Der globale Aufschwung ist auf einem guten Weg, wenngleich er in den einzelnen Ländern von unterschiedlichen Faktoren abhängt. Es wird erwartet, dass sich das globale BIP im Jahr 2021 um +5,1% erholt, wobei ein Viertel der Erholung von den USA getragen wird, während China durch eine zunehmend weniger akkommodierende Wirtschaftspolitik weniger zum Wachstum beitragen dürfte. Im Jahr 2022 sollte das weltweite BIP-Wachstum +4,0 % erreichen. Europa dürfte seine Verluste aus dem Covid-19-Programm erst in diesem Zeitraum wieder aufholen, während die USA erst in H2 2021 aufholen dürften. Das Rennen um die Erholung wird von sieben Haupthindernissen abhängen.
Hindernis 1: Die Ausführungsrisiken der Impfungen werden ein Hauptunterscheidungsmerkmal zwischen den Ländern bleiben, wobei das Tempo der Impfkampagnen die Erholung mit unterschiedlichen Geschwindigkeiten vorantreibt und die Divergenz auf einem hohen Niveau hält. Bei dem derzeitigen Impftempo werden die USA und Großbritannien im Mai die Herdenimmunität erreichen. Während Europa in der Lage sein sollte, seine gefährdete Bevölkerung bis zum Sommer zu impfen, wird die Herdenimmunität bei dem derzeitigen Tempo wahrscheinlich nicht vor dem Herbst erreicht werden. Andererseits beschleunigen die meisten Regierungen (Frankreich) das Impftempo, um die Herdenimmunität noch im Sommer zu erreichen.

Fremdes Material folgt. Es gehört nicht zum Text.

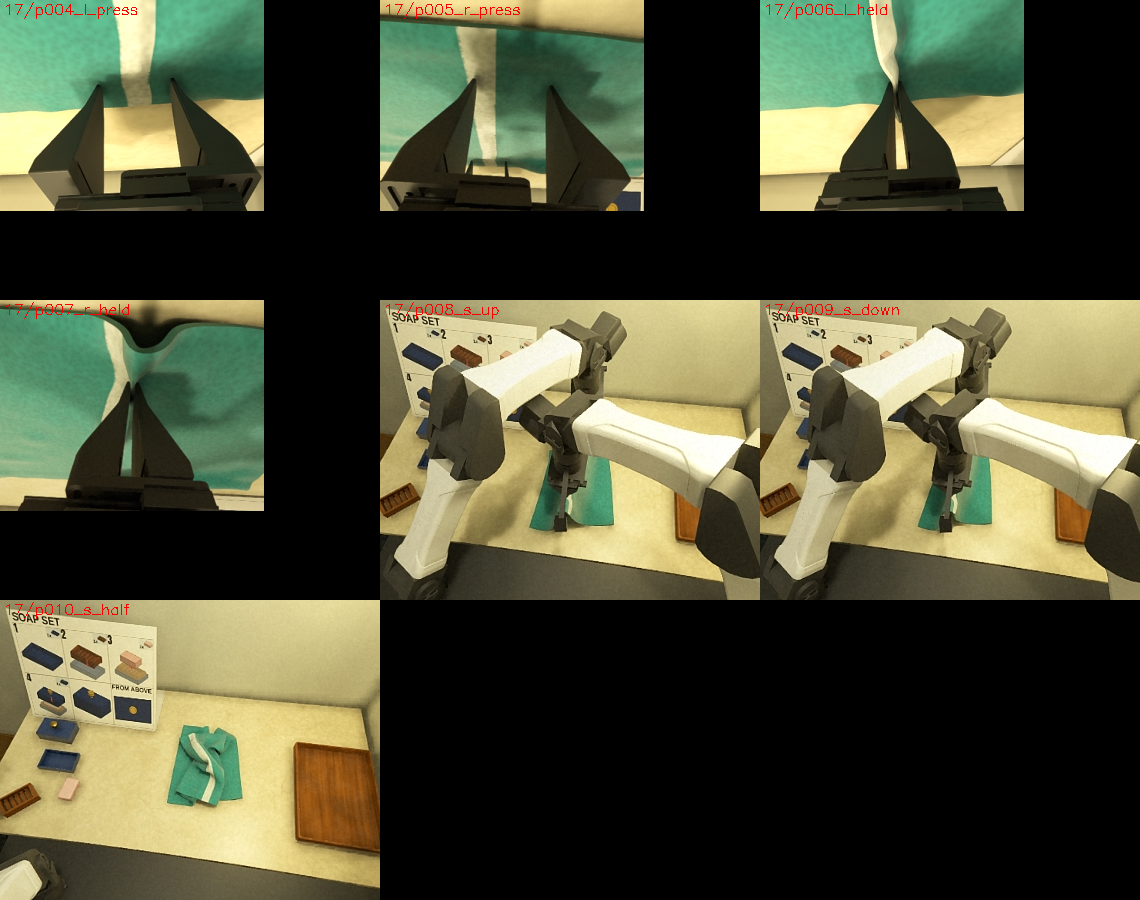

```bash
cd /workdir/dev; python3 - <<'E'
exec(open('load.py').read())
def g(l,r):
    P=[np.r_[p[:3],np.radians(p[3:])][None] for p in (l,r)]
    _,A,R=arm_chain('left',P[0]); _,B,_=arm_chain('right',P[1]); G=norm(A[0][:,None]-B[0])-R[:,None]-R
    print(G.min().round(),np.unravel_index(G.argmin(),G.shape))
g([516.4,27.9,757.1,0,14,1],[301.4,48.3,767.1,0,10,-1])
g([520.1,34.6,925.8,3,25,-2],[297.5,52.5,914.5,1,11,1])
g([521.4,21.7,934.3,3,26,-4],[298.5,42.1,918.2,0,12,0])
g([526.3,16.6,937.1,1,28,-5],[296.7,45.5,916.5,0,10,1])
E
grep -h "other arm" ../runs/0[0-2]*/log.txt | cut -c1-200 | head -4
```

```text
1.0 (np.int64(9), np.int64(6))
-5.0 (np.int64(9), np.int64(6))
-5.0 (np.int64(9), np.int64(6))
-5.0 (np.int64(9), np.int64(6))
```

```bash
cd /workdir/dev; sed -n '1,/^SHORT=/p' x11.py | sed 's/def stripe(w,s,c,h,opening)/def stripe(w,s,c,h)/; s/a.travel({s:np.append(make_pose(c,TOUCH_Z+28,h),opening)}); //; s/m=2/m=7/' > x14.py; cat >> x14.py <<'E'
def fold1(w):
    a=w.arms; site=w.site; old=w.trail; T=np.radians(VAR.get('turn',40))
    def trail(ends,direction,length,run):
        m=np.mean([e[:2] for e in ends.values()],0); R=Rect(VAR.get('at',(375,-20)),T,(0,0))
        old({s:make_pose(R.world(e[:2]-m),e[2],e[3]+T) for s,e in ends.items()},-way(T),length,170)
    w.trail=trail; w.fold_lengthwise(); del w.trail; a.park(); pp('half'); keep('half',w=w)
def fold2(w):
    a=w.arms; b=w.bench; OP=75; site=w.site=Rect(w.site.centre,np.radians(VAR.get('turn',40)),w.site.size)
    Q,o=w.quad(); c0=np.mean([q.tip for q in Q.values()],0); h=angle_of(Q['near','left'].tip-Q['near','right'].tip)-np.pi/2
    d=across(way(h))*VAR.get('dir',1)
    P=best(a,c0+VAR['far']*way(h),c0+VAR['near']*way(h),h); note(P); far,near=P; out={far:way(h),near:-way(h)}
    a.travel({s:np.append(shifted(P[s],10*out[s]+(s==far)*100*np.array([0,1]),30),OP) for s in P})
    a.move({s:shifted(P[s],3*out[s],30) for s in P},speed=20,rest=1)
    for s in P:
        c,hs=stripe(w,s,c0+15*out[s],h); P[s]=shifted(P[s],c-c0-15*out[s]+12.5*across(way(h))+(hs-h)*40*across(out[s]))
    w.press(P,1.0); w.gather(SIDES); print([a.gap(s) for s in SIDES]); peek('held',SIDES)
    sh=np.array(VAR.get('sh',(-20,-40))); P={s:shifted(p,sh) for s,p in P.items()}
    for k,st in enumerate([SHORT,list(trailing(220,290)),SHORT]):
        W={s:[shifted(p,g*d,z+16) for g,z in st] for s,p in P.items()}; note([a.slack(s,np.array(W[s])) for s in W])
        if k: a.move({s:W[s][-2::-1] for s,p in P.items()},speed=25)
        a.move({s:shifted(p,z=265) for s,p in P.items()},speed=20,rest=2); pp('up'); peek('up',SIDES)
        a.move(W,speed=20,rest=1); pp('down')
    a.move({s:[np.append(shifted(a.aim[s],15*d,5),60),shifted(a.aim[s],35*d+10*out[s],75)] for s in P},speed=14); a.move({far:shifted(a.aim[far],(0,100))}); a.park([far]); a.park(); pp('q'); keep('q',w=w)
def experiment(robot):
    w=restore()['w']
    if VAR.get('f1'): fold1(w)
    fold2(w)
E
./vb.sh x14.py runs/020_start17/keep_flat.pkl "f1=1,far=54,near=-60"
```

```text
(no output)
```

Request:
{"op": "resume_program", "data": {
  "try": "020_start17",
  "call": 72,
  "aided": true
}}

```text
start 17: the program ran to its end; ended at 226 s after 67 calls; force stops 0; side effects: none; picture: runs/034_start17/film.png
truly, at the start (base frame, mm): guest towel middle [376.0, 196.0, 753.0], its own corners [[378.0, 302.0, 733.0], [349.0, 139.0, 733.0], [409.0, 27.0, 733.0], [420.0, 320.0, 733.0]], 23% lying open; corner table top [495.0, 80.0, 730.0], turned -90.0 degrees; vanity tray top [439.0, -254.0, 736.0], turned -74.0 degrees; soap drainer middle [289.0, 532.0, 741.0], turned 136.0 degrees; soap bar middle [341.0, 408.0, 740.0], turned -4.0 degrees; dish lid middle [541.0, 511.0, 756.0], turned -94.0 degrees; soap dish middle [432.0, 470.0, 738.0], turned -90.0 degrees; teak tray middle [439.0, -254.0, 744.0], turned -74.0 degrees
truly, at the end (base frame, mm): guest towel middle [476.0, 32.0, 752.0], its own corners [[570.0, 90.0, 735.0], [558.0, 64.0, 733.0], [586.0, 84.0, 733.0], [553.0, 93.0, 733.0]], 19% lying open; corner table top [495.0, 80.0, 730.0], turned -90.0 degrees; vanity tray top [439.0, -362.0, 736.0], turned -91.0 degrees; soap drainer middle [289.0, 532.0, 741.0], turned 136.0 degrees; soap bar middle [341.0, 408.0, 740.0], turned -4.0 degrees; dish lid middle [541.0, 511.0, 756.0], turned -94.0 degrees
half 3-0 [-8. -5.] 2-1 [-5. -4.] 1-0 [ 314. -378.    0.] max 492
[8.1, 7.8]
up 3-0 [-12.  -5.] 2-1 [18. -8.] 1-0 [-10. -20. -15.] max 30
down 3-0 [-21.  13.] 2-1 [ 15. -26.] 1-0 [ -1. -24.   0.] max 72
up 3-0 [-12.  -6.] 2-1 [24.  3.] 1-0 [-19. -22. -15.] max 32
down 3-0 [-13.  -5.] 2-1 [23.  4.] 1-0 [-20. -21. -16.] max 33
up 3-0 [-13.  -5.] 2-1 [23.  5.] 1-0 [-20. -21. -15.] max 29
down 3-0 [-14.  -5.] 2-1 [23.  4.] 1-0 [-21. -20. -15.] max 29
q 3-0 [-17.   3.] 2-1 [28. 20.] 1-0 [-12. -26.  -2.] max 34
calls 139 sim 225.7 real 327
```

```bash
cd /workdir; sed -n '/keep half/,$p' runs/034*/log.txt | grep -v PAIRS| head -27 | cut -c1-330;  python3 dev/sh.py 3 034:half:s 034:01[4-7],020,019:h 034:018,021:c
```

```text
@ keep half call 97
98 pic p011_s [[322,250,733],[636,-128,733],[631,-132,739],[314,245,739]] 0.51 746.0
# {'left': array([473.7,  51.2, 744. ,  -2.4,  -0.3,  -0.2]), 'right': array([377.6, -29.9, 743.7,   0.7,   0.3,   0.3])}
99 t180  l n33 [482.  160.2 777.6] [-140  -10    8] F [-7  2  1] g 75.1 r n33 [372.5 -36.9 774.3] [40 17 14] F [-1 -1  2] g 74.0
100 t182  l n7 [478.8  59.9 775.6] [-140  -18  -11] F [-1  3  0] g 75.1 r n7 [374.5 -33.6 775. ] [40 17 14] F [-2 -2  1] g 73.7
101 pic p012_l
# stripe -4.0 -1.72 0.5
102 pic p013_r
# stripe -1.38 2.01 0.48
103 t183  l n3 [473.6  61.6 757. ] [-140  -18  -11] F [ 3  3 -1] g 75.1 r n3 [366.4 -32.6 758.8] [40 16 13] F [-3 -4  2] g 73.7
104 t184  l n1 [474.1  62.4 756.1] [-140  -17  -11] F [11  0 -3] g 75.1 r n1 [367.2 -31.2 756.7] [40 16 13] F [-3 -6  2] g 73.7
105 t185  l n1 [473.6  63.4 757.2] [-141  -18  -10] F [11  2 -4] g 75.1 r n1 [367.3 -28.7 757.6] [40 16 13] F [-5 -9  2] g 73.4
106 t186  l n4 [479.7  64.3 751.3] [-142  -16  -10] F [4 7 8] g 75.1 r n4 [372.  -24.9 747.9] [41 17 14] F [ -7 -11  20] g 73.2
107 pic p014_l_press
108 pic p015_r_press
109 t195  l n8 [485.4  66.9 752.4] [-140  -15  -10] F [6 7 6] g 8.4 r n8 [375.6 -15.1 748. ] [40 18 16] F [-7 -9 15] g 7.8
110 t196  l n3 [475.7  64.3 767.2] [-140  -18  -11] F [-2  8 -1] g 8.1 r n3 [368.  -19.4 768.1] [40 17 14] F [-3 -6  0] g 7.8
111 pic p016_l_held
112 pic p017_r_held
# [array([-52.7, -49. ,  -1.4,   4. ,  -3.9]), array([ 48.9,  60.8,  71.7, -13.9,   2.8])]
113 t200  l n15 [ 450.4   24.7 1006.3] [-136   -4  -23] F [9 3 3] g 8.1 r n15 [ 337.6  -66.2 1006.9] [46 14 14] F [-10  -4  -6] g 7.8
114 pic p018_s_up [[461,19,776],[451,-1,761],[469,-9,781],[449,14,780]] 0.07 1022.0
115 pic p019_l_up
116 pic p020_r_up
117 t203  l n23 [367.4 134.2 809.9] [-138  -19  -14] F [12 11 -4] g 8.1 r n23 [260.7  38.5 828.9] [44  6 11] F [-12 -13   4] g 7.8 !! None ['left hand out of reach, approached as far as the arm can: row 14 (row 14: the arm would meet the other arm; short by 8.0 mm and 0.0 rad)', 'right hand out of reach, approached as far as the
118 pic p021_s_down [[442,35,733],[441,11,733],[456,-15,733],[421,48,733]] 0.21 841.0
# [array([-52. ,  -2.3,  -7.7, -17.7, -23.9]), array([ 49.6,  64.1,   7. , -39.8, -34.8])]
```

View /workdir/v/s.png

Hindernis 2: Die überschüssigen Ersparnisse werden Ende 2021 immer noch rund 40% über dem Vorkrisenniveau liegen. In einem relativ optimistischen Szenario sollten die überschüssigen Ersparnisse der Haushalte den Konsumausgaben in Europa mit +1,5% des BIP und in den USA mit mehr als +3% im Jahr 2021 Rückenwind verleihen. Nahezu der gleiche Betrag könnte für Investitionen oder Konsum im Ausland hinzukommen, sollten Vertrauenseffekte eine positive Rolle spielen. Wir berechnen, dass in der Eurozone rund 163 Mrd. EUR in den privaten Konsum umgewandelt werden könnten, was 30% der überschüssigen Ersparnisse von Covid-19 entspricht. In den USA hingegen erwarten wir, dass 50 % der aktuellen überschüssigen Ersparnisse im Jahr 2021 ausgegeben werden, da eine frühere Lockerung der Restriktionen und stärkere fiskalische Impulse den Vertrauenseffekt verstärken sollten. Die Sparquote der privaten Haushalte in den USA dürfte Ende 2021 wieder ein normales Niveau von knapp 7% des verfügbaren Bruttoeinkommens erreichen.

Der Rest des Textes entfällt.